Daerah kerusakan serat saraf adalah lamina cribrosa scleral , di sini ada penyumbatan
lokal transportasi aksonal. Ukuran cup/cakram awal akan meningkat sejalan
dengan hilangnya lapang pandang akibat hasil dari hilangnya/rusaknya serat
saraf , bukan dari kerusakan sel glial astrositik kepala saraf.
DIAGNOSA BANDING
Neuropat optik glaukomatosa adalah neuropati optik yang paling banyak didapat dalam praktik
klinis. Dengan fitur klinis yang tumpang tindih dengan neuropati optik nonglaucomatous,
termasuk adanya kehilangan penglihatan, kehilangan bidang visual , dan cupping cakram
optik, ada fitur yang berbeda di setiap kondisi. Gangguan saraf optik nonglaucomatous
harus dibedakan dari glaukoma sejenisnya karena mekanisme patofisiologis yang
mendasari sering bagian dari proses penyakit sistemik yang memiliki potensi
kematian (Tabel 1 dan 2).
PROGNOSA
Prognosis tergantung pada alur waktu diagnosis dan perawatan. Beberapa orang
mungkin memiliki tekanan mata tinggi selama bertahun-tahun dan tidak pernah
mengembangkan kerusakan, sementara yang lain dapat mengembangkan kerusakan
saraf pada tekanan yang relatif rendah. Glaukoma yang tidak diobati
dapat menyebabkan kerusakan permanen pada saraf optik dan mengakibatkan
hilangnya lapang pandang , yang seiring waktu dapat berkembang menjadi
kebutaan. Glaukoma adalah "pencuri pandangan yang bersifat diam-diam" karena kehilangan
penglihatan sering terjadi secara bertahap selama periode waktu yang lama, dan gejala hanya
terjadi ketika gejalanya cukup berat. Sekali hilang, penglihatan tidak bisa secara normal pulih,
jadi pengobatan ditujukan untuk mencegah kehilangan/kebutaan lebih lanjut.
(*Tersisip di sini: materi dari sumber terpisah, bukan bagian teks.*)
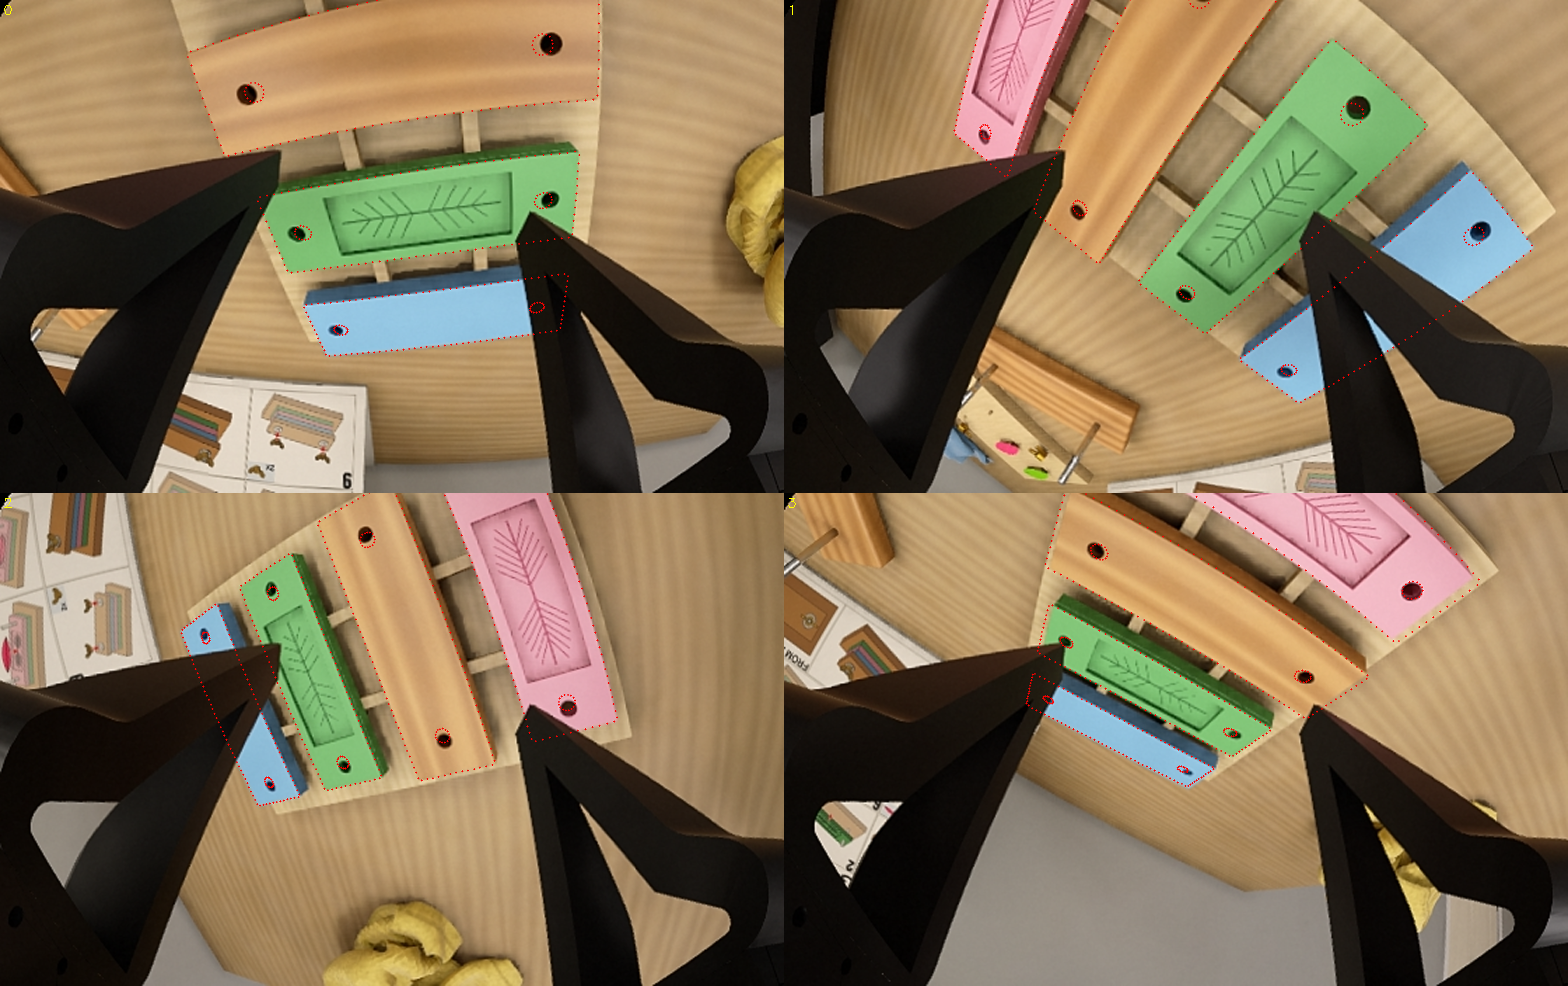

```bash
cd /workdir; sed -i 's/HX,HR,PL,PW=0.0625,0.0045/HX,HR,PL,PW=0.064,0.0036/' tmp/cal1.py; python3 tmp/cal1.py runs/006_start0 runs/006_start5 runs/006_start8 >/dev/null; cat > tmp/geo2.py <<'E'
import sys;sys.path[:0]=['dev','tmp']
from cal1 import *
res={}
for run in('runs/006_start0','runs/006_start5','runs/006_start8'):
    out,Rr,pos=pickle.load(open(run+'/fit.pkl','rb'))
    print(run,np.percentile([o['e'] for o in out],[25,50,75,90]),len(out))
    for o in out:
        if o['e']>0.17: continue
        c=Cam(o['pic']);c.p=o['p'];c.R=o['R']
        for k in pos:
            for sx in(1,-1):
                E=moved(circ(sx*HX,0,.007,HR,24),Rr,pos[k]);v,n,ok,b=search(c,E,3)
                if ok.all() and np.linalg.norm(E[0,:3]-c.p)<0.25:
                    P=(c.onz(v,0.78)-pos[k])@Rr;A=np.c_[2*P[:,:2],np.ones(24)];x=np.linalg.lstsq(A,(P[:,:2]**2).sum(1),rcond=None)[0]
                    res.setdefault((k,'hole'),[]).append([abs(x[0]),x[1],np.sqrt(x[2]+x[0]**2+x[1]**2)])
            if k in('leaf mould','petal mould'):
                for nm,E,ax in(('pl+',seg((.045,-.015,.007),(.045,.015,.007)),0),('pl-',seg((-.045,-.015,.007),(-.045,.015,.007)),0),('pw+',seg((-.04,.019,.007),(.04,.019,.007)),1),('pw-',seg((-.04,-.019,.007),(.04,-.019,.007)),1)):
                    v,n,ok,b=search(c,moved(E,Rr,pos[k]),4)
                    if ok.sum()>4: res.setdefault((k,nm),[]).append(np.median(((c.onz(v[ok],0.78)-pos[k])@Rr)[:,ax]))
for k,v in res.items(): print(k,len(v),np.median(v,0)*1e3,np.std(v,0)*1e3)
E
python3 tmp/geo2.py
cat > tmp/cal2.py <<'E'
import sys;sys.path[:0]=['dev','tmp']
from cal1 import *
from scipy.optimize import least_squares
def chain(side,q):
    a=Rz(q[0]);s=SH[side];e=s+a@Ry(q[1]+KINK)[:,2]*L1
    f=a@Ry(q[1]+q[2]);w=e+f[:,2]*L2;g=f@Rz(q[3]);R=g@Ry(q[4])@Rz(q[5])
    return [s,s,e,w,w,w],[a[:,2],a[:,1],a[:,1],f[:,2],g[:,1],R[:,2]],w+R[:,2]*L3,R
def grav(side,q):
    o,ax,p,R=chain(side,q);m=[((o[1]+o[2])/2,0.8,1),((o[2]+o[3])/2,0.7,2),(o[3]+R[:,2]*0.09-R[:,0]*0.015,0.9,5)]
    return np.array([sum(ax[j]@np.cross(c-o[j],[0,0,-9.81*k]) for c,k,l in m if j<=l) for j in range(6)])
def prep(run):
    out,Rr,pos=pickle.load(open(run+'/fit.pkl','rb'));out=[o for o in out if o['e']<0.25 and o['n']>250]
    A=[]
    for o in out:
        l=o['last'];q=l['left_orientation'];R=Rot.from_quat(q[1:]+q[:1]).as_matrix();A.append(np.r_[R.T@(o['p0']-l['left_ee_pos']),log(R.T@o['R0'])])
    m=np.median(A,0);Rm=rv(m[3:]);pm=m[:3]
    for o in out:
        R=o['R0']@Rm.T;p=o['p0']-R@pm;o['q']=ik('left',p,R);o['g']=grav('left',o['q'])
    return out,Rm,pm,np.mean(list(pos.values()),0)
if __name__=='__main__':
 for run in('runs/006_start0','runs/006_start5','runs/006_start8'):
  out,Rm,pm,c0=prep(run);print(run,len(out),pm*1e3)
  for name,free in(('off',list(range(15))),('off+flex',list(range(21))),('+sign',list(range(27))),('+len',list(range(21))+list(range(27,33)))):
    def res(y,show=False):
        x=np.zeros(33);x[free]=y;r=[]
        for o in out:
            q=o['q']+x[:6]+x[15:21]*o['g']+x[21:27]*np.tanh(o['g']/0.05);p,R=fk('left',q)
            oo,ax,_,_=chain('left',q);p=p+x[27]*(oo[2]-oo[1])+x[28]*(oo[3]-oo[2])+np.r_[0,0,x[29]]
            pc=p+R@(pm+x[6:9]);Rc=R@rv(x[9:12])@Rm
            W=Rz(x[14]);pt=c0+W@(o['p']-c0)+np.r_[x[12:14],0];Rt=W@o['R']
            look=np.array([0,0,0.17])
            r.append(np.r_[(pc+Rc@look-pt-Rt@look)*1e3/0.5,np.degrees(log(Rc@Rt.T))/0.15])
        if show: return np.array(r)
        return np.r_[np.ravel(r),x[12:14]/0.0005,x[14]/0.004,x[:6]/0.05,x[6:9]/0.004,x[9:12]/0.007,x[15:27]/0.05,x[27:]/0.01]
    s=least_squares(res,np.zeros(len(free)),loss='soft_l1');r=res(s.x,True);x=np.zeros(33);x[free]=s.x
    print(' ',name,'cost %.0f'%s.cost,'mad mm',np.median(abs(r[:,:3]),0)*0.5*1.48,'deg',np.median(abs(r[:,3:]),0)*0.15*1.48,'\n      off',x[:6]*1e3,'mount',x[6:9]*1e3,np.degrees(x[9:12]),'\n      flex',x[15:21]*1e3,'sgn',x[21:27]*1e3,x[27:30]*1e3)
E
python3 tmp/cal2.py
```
Jika kondisi terdeteksi lebih awal, sangat mungkin untuk menunda perkembangan atau
memperlambat perkembangan dengan sarana medis dan bedah. Penurunan secara teurapetik
dari tekanan intraokular mengarah pada perlambatan perkembangan penyakit
pada subkelompok pasien dengan glaukoma tekanan normal.
Pada glaukoma sekunder , jenis perawatan akan tergantung pada penyebab yang mendasarinya.